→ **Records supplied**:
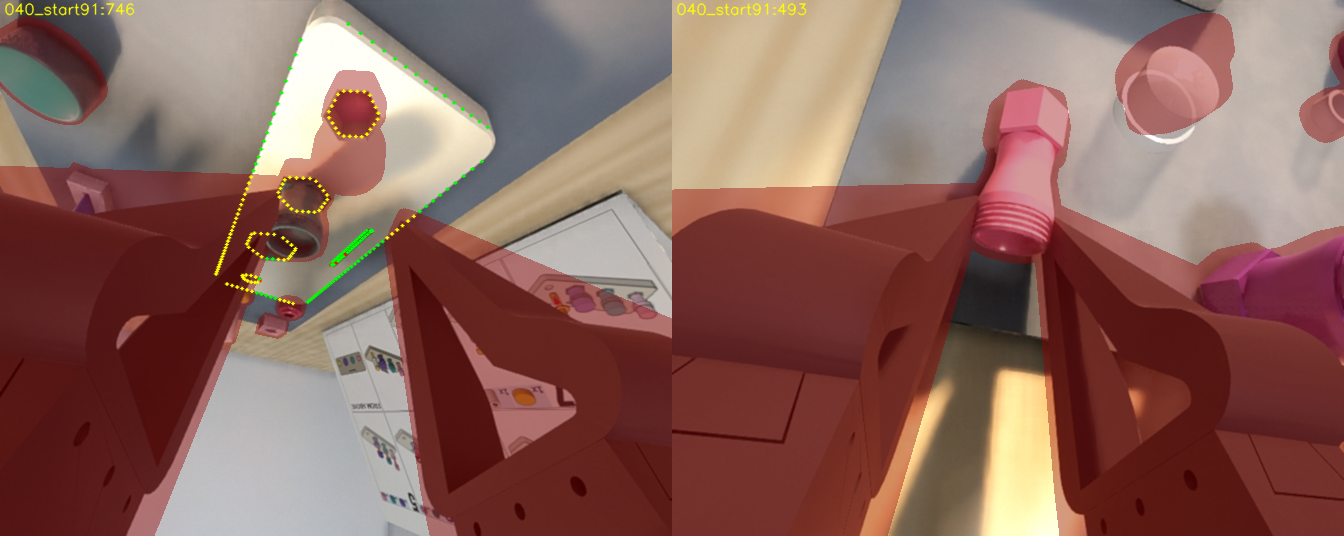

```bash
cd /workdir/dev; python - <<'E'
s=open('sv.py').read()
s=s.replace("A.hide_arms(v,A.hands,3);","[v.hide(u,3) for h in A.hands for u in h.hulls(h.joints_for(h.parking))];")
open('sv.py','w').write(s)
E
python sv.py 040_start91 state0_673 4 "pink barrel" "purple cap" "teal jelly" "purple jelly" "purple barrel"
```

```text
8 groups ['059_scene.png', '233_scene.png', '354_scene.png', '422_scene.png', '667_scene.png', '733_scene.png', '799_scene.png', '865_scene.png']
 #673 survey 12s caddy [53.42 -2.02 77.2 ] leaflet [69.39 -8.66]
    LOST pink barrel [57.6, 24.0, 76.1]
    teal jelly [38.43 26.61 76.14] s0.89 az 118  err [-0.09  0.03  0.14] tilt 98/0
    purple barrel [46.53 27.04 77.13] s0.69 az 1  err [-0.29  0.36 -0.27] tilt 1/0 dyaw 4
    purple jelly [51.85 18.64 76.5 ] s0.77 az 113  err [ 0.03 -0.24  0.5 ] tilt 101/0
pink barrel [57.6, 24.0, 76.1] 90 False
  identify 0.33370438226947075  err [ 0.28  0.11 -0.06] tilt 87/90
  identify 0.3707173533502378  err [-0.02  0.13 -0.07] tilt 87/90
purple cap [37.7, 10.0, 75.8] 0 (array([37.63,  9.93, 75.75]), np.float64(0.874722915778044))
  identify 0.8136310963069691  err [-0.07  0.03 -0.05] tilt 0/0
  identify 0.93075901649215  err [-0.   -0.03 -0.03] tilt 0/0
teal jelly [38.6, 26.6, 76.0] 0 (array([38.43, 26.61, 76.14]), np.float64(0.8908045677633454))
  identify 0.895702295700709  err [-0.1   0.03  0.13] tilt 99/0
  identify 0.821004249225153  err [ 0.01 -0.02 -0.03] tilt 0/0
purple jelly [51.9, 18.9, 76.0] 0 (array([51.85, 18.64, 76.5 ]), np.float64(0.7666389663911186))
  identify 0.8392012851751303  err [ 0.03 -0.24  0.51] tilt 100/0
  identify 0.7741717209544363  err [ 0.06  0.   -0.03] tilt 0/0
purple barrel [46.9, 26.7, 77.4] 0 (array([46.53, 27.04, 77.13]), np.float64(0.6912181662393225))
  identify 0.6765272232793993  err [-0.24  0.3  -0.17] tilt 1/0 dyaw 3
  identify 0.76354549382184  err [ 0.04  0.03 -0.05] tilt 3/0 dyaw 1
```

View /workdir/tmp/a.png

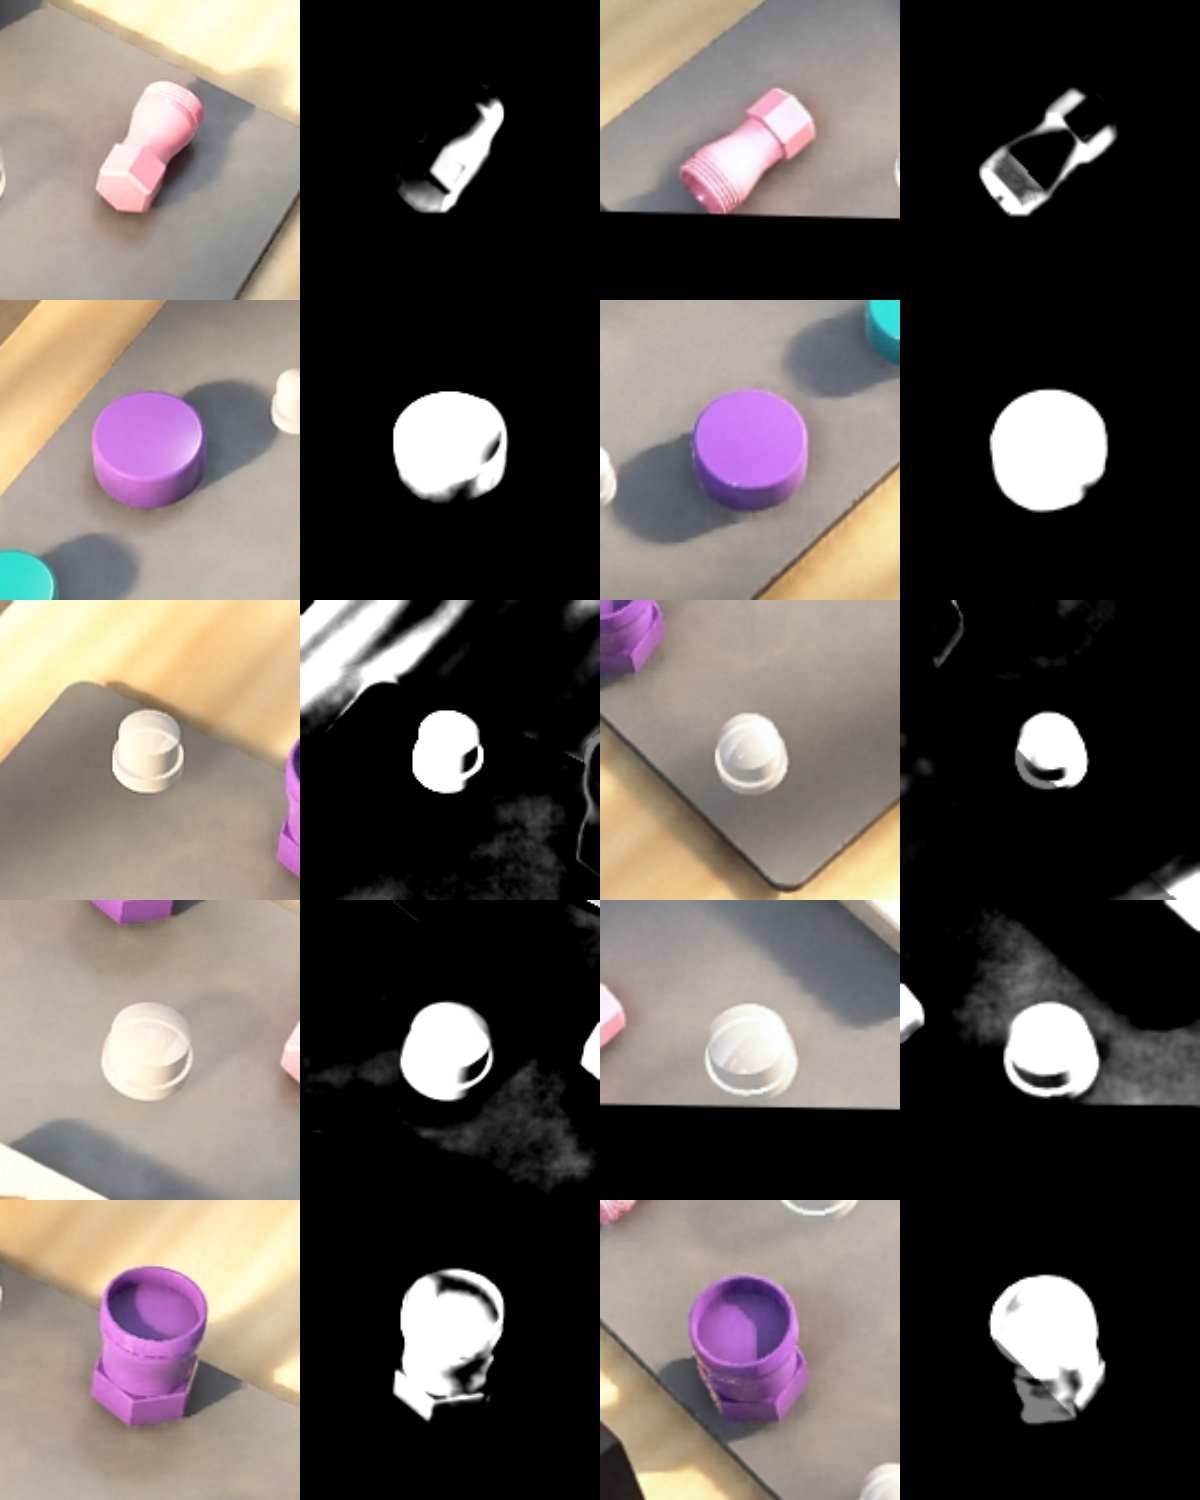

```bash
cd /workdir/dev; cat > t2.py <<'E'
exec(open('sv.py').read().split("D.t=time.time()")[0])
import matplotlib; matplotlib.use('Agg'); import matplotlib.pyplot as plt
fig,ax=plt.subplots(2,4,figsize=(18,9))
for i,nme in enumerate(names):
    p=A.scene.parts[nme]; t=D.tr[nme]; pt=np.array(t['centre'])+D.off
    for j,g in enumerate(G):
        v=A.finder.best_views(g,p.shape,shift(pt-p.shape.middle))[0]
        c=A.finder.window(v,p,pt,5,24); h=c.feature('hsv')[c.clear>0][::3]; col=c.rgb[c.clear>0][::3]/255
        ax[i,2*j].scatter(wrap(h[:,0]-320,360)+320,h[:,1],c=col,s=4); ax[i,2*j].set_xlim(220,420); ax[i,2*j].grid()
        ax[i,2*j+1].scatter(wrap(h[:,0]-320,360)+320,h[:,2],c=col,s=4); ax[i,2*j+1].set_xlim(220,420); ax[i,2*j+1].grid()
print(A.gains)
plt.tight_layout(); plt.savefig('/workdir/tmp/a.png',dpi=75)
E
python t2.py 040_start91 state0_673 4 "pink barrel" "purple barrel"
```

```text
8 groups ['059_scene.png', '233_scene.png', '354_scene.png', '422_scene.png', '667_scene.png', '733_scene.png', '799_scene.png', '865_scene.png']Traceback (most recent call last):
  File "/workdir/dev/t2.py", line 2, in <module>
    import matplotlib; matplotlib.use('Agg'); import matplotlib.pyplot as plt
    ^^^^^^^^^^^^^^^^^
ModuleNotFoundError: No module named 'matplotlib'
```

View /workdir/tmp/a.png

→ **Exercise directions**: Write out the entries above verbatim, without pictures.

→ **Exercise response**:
```bash
cd /workdir/dev; python - <<'E'
s=open('sv.py').read()
s=s.replace("A.hide_arms(v,A.hands,3);","[v.hide(u,3) for h in A.hands for u in h.hulls(h.joints_for(h.parking))];")
open('sv.py','w').write(s)
E
python sv.py 040_start91 state0_673 4 "pink barrel" "purple cap" "teal jelly" "purple jelly" "purple barrel"
```

```text
8 groups ['059_scene.png', '233_scene.png', '354_scene.png', '422_scene.png', '667_scene.png', '733_scene.png', '799_scene.png', '865_scene.png']
 #673 survey 12s caddy [53.42 -2.02 77.2 ] leaflet [69.39 -8.66]
    LOST pink barrel [57.6, 24.0, 76.1]
    teal jelly [38.43 26.61 76.14] s0.89 az 118  err [-0.09  0.03  0.14] tilt 98/0
    purple barrel [46.53 27.04 77.13] s0.69 az 1  err [-0.29  0.36 -0.27] tilt 1/0 dyaw 4
    purple jelly [51.85 18.64 76.5 ] s0.77 az 113  err [ 0.03 -0.24  0.5 ] tilt 101/0
pink barrel [57.6, 24.0, 76.1] 90 False
  identify 0.33370438226947075  err [ 0.28  0.11 -0.06] tilt 87/90
  identify 0.3707173533502378  err [-0.02  0.13 -0.07] tilt 87/90
purple cap [37.7, 10.0, 75.8] 0 (array([37.63,  9.93, 75.75]), np.float64(0.874722915778044))
  identify 0.8136310963069691  err [-0.07  0.03 -0.05] tilt 0/0
  identify 0.93075901649215  err [-0.   -0.03 -0.03] tilt 0/0
teal jelly [38.6, 26.6, 76.0] 0 (array([38.43, 26.61, 76.14]), np.float64(0.8908045677633454))
  identify 0.895702295700709  err [-0.1   0.03  0.13] tilt 99/0
  identify 0.821004249225153  err [ 0.01 -0.02 -0.03] tilt 0/0
purple jelly [51.9, 18.9, 76.0] 0 (array([51.85, 18.64, 76.5 ]), np.float64(0.7666389663911186))
  identify 0.8392012851751303  err [ 0.03 -0.24  0.51] tilt 100/0
  identify 0.7741717209544363  err [ 0.06  0.   -0.03] tilt 0/0
purple barrel [46.9, 26.7, 77.4] 0 (array([46.53, 27.04, 77.13]), np.float64(0.6912181662393225))
  identify 0.6765272232793993  err [-0.24  0.3  -0.17] tilt 1/0 dyaw 3
  identify 0.76354549382184  err [ 0.04  0.03 -0.05] tilt 3/0 dyaw 1
```

View /workdir/tmp/a.png


```bash
cd /workdir/dev; cat > t2.py <<'E'
exec(open('sv.py').read().split("D.t=time.time()")[0])
import matplotlib; matplotlib.use('Agg'); import matplotlib.pyplot as plt
fig,ax=plt.subplots(2,4,figsize=(18,9))
for i,nme in enumerate(names):
    p=A.scene.parts[nme]; t=D.tr[nme]; pt=np.array(t['centre'])+D.off
    for j,g in enumerate(G):
        v=A.finder.best_views(g,p.shape,shift(pt-p.shape.middle))[0]
        c=A.finder.window(v,p,pt,5,24); h=c.feature('hsv')[c.clear>0][::3]; col=c.rgb[c.clear>0][::3]/255
        ax[i,2*j].scatter(wrap(h[:,0]-320,360)+320,h[:,1],c=col,s=4); ax[i,2*j].set_xlim(220,420); ax[i,2*j].grid()
        ax[i,2*j+1].scatter(wrap(h[:,0]-320,360)+320,h[:,2],c=col,s=4); ax[i,2*j+1].set_xlim(220,420); ax[i,2*j+1].grid()
print(A.gains)
plt.tight_layout(); plt.savefig('/workdir/tmp/a.png',dpi=75)
E
python t2.py 040_start91 state0_673 4 "pink barrel" "purple barrel"
```

```text
8 groups ['059_scene.png', '233_scene.png', '354_scene.png', '422_scene.png', '667_scene.png', '733_scene.png', '799_scene.png', '865_scene.png']Traceback (most recent call last):
  File "/workdir/dev/t2.py", line 2, in <module>
    import matplotlib; matplotlib.use('Agg'); import matplotlib.pyplot as plt
    ^^^^^^^^^^^^^^^^^
ModuleNotFoundError: No module named 'matplotlib'
```

View /workdir/tmp/a.png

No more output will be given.